The coherence analysis will be performed for each hemoglobin parameter selected.
To run only postprocessing, fill out the desired postprocessing configuration, select the subjects in the selection box and click Run Postprocessing. Only subjects who have been initialized and preprocessed will be available for postprocessing.
The channel selection interface allows you to select to regions for comparison and how to compare them. After launching the Channels Selection Interface from the postprocessing pane select your channel configuration by:
1. Click the SD File button and select your probe (.sd) file.
2. Draw regions by clicking either of the blue of purple buttons. Regions must be closed polygons and can be edited once drawn. Channels that appear green are considered to be within the region and will do so if both endpoints (a source and detector) are located within the polygon.

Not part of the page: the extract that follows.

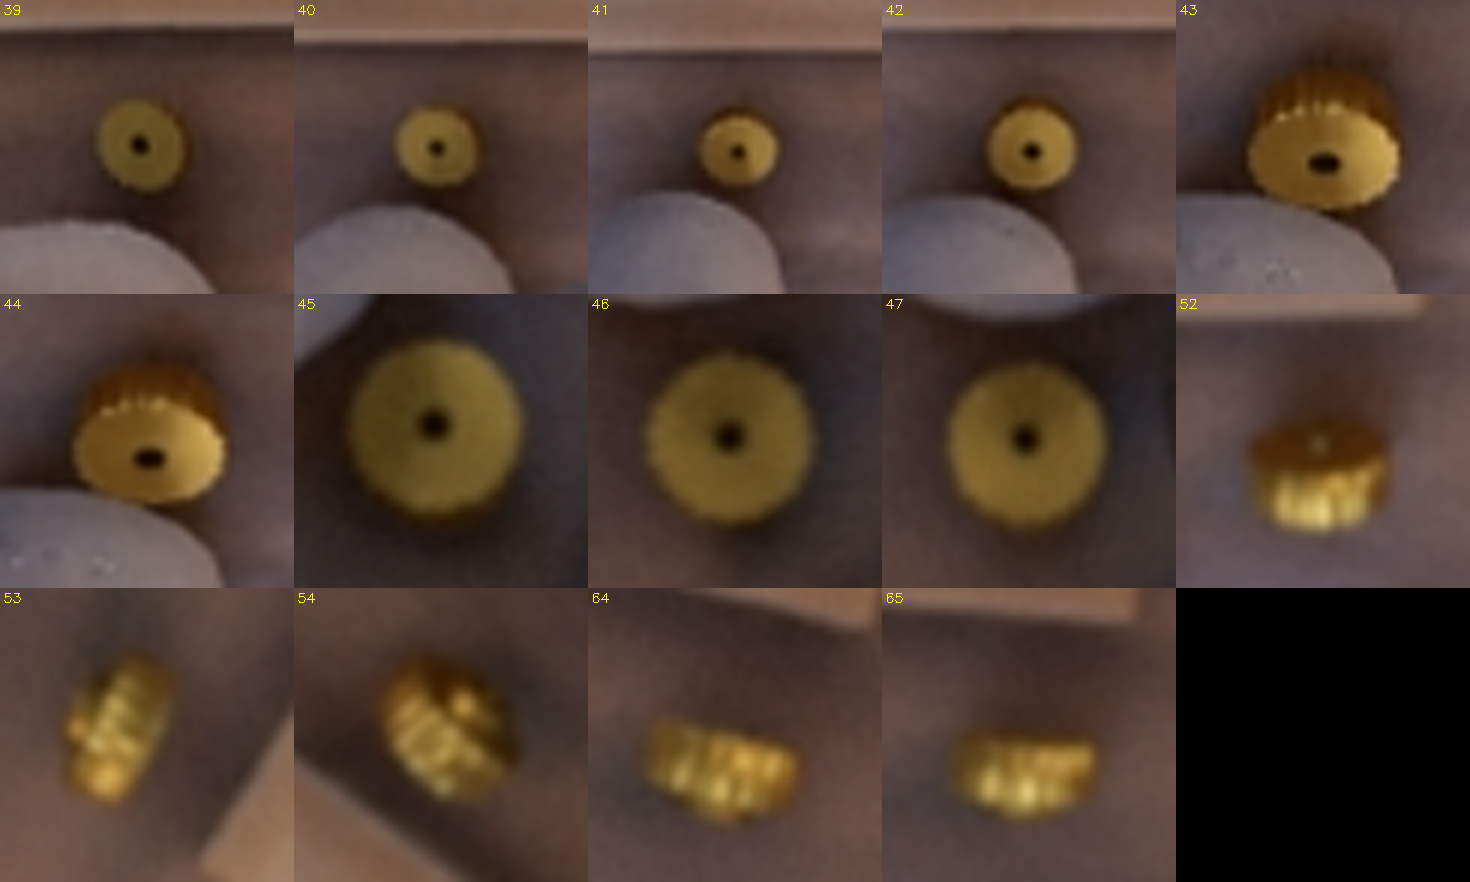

3. The region overview displays a list of the channel numbers selected in each regions.
4. The region comparison section allows you to choose one or more comparison options when determining coherence: Intra-hemispheric for each region and/or Inter-hemispheric.
This phase is to visualize the results from postprocessing and output data in tables.
Determine which figures you want to be output from the pipeline. View the appendix for examples of each. Generating figures for large studies can greatly slow run time.
To run only analysis, fill out the desired analysis configuration, select the subjects in the selection box and click Run Analysis. Only subjects who have been post-processed will be available for analysis.
- In Matlab under the “Home” pane select the “Import Data" button.
- In the file browser enable all file types to be availible for selection.
- Open one of your raw data files. (.nirs or .nirx)
- This will bring up a window title “Import Wizard”. Click “Finish”
- In the command line type : save(‘myfilename.sd’, ‘SD’). Important: Keep the quotes, only replace the myfilename with your desired filename. Press Enter. The probe file will now be saved in your current directory.